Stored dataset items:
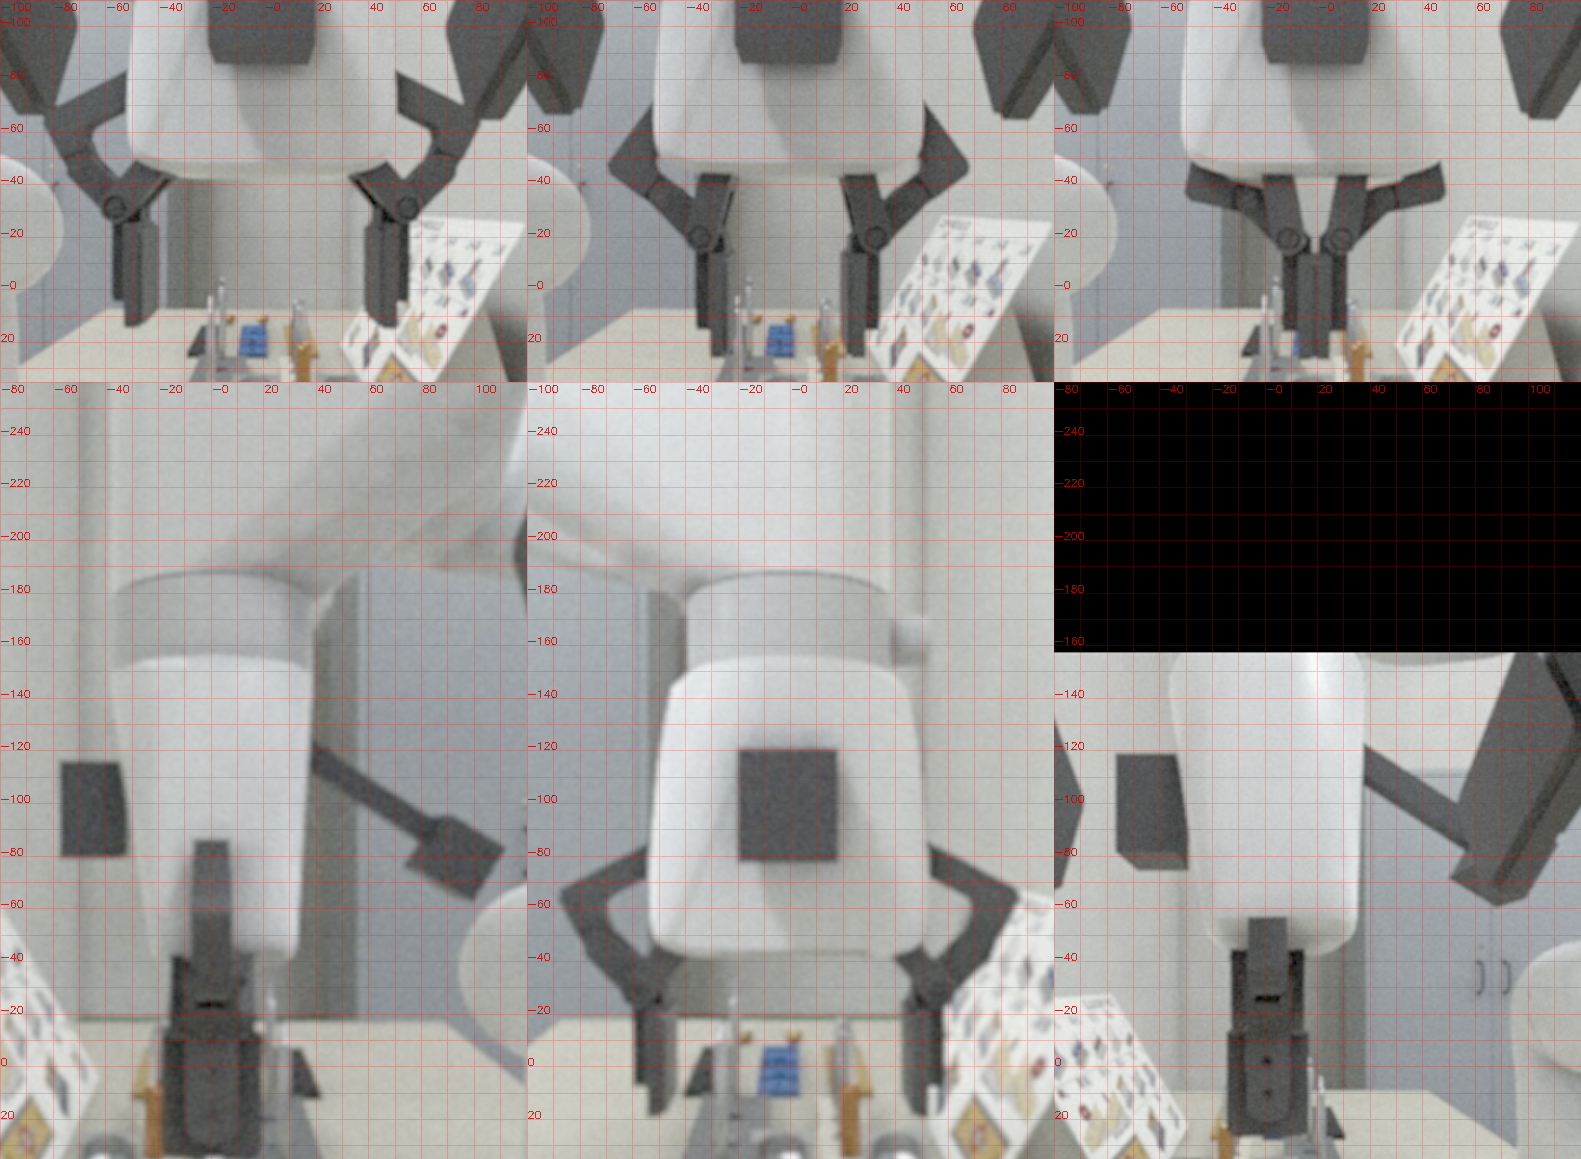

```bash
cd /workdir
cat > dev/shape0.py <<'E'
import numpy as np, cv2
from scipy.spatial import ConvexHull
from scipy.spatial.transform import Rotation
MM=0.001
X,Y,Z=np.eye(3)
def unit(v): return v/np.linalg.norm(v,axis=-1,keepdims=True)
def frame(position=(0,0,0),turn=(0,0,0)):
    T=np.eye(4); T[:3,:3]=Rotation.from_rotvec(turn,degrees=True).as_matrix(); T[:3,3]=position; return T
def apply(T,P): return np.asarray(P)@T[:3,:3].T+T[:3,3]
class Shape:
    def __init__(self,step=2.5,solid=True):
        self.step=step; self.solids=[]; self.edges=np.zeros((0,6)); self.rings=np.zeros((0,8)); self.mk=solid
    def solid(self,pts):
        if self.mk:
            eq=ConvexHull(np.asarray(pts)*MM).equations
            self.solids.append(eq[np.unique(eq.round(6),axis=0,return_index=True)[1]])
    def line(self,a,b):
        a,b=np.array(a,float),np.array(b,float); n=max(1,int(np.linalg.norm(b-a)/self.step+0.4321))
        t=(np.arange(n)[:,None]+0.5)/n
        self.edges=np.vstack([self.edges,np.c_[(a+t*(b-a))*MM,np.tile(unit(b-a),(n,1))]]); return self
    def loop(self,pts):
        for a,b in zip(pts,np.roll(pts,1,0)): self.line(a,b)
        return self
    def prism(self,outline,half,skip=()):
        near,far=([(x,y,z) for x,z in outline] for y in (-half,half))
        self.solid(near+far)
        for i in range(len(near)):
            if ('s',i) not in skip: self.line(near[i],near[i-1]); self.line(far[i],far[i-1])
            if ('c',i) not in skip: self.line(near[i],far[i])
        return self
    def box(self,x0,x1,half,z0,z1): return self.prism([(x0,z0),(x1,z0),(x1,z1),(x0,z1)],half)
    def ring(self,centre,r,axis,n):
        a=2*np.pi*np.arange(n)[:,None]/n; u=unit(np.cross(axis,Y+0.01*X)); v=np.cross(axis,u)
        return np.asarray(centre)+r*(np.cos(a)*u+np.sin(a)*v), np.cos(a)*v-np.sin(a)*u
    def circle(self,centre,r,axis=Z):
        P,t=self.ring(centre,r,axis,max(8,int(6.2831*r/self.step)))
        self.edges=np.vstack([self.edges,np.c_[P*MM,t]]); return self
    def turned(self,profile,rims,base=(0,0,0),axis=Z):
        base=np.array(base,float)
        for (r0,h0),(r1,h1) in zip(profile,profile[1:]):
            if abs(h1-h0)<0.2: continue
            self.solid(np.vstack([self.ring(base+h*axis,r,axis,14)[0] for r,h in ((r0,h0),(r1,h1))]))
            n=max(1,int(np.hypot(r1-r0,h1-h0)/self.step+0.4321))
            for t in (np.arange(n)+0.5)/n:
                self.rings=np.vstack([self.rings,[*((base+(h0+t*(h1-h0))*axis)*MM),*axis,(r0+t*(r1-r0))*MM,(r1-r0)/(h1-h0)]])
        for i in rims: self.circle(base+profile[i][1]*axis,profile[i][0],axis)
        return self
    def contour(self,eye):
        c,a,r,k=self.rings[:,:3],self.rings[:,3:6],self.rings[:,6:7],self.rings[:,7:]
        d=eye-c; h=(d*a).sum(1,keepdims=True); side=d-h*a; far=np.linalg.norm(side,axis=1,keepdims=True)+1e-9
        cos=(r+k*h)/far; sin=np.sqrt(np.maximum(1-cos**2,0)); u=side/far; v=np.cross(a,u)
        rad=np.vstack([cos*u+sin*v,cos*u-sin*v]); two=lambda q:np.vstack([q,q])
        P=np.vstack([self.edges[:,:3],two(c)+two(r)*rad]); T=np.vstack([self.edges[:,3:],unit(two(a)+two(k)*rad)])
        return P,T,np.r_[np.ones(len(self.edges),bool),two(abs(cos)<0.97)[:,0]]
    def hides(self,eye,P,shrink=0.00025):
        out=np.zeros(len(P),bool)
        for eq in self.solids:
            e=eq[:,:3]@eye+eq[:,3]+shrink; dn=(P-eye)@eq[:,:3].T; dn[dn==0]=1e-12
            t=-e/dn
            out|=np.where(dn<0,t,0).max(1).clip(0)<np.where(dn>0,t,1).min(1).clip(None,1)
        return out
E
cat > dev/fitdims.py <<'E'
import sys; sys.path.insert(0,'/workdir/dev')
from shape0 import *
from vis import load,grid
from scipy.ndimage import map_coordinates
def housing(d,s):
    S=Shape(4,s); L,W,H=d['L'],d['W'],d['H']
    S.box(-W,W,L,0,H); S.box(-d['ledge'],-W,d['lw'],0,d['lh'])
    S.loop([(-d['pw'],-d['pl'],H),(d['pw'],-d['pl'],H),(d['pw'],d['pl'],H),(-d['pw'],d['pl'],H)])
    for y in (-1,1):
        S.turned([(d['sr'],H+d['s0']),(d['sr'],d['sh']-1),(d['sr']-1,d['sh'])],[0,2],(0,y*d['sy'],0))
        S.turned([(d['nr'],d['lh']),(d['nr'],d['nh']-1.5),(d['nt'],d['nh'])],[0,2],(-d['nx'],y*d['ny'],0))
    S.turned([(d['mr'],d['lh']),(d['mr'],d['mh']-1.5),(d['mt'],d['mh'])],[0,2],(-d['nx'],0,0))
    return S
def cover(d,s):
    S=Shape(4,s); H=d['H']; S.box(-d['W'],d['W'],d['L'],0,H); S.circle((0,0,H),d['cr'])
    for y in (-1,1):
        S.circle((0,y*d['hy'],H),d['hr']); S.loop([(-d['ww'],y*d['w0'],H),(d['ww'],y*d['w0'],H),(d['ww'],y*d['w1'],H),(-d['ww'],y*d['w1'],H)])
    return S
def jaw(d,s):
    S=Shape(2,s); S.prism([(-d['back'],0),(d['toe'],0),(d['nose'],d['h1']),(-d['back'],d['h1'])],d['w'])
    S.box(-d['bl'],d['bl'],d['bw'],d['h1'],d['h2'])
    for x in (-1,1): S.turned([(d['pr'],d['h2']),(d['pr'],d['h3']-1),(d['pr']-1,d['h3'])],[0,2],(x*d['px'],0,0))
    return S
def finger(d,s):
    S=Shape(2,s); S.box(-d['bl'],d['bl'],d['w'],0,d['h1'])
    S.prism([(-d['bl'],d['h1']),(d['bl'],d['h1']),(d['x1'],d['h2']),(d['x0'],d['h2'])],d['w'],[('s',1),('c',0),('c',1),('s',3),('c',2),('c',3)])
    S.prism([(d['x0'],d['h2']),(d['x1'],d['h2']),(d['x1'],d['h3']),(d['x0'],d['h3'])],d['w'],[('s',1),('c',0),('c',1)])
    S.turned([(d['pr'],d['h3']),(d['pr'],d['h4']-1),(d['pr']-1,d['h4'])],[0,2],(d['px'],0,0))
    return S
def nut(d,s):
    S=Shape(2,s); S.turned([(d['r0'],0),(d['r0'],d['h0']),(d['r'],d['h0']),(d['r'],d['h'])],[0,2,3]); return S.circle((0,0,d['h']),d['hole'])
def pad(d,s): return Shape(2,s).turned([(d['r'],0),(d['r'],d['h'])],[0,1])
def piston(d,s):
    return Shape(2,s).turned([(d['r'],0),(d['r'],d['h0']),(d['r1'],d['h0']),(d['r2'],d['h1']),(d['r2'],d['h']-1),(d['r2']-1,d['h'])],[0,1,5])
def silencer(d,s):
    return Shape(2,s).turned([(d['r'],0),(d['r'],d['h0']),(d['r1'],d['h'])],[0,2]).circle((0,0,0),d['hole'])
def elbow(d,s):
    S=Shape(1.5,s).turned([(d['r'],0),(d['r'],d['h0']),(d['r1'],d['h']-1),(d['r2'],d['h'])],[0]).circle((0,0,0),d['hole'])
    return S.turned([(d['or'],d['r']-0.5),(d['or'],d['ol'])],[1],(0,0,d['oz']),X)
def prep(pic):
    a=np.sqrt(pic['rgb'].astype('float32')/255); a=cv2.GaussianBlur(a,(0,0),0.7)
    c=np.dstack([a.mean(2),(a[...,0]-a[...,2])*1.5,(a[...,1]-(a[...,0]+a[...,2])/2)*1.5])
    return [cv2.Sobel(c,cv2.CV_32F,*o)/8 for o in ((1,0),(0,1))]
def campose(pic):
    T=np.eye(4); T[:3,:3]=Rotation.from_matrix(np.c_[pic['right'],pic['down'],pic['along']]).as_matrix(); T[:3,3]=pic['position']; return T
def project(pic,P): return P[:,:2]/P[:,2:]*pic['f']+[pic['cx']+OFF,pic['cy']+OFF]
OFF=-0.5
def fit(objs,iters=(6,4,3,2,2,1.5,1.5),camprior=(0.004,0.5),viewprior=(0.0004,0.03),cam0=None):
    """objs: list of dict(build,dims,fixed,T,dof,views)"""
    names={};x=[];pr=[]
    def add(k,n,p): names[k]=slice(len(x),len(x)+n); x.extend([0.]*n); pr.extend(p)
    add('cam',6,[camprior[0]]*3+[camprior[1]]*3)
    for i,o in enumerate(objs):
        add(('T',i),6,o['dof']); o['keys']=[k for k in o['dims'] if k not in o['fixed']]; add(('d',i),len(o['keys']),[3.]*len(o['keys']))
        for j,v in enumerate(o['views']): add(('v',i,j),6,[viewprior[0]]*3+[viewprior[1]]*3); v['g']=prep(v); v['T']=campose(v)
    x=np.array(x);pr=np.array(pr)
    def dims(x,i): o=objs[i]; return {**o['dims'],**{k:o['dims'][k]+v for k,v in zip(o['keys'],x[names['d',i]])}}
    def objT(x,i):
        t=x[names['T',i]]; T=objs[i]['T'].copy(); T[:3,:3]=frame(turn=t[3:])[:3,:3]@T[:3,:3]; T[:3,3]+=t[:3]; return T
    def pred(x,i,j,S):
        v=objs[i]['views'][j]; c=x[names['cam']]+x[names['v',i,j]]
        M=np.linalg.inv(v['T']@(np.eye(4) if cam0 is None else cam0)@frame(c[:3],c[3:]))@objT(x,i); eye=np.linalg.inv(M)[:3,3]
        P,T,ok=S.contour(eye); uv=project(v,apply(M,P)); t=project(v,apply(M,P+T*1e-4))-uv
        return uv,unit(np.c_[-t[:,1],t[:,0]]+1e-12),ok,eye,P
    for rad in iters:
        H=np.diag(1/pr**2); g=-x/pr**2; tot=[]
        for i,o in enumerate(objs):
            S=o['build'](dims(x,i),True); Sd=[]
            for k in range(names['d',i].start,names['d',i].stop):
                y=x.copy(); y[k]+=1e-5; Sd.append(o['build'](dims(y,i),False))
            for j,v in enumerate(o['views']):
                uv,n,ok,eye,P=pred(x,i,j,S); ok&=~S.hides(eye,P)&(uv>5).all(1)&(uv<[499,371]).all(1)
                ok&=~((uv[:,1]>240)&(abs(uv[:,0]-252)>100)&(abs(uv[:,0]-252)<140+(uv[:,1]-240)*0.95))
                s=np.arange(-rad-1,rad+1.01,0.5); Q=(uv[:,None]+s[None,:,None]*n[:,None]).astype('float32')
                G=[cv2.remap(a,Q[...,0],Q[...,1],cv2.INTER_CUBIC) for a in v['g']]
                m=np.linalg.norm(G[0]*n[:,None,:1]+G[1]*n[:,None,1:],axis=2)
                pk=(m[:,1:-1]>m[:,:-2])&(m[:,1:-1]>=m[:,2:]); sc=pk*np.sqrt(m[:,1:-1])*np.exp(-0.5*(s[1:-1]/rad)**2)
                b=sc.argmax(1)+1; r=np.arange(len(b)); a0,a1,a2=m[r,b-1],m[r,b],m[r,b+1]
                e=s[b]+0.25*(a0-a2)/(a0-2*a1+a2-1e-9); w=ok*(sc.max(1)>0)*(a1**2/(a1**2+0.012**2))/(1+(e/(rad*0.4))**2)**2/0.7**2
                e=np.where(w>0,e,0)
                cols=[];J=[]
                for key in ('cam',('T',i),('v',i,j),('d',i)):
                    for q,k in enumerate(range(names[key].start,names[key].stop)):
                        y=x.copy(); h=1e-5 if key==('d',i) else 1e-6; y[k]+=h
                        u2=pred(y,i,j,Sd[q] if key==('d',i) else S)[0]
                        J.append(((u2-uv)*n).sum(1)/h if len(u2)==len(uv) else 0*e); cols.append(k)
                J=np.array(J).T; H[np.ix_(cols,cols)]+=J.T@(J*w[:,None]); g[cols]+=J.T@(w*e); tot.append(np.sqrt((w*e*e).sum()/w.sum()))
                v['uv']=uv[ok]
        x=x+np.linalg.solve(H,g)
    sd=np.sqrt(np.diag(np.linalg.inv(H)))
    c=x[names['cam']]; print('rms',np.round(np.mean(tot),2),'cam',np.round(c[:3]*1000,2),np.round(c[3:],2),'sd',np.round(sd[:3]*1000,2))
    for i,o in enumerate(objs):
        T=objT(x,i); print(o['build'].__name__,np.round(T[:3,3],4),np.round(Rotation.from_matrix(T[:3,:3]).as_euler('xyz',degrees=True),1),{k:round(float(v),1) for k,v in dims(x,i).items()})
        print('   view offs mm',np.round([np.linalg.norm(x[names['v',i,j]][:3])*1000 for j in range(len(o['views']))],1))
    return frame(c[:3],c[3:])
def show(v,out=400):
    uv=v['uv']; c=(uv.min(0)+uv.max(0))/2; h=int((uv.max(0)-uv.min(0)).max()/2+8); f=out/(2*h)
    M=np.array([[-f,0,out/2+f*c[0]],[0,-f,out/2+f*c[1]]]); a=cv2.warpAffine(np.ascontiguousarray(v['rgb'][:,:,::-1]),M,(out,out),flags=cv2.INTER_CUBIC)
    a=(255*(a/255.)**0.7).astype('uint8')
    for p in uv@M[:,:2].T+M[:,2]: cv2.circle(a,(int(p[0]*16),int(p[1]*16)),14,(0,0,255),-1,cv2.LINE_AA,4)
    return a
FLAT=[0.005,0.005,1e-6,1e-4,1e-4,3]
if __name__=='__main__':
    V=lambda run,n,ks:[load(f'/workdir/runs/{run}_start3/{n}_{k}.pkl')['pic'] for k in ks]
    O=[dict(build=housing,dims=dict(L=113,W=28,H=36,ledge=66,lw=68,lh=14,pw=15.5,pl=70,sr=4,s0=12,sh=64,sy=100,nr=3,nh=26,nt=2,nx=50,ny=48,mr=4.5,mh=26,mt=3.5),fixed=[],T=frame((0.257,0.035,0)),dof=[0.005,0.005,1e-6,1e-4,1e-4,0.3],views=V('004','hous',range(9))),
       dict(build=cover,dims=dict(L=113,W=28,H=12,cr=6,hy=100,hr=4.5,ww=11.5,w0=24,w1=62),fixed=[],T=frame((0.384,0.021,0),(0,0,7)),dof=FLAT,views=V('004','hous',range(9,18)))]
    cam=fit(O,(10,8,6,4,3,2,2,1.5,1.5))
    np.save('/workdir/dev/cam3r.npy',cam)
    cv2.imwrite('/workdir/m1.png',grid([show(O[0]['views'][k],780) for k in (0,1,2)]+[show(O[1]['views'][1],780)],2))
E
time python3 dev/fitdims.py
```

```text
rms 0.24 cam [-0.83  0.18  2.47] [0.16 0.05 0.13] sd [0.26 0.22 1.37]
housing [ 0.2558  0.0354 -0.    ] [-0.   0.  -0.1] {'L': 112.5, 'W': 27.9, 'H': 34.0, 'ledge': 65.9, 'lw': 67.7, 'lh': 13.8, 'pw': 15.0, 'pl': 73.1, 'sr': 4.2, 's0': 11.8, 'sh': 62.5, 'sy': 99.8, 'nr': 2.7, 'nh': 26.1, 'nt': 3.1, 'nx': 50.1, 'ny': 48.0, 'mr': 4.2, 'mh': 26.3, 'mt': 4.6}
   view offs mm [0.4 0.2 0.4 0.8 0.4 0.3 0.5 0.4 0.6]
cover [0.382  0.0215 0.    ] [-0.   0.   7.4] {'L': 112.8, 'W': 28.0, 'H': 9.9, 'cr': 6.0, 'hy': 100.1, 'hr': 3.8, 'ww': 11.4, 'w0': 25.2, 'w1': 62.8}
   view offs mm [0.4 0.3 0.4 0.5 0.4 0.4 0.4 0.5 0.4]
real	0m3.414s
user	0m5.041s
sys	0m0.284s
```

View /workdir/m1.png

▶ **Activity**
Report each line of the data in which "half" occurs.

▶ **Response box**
    def prism(self,outline,half,skip=()):
        near,far=([(x,y,z) for x,z in outline] for y in (-half,half))
    def box(self,x0,x1,half,z0,z1): return self.prism([(x0,z0),(x1,z0),(x1,z1),(x0,z1)],half)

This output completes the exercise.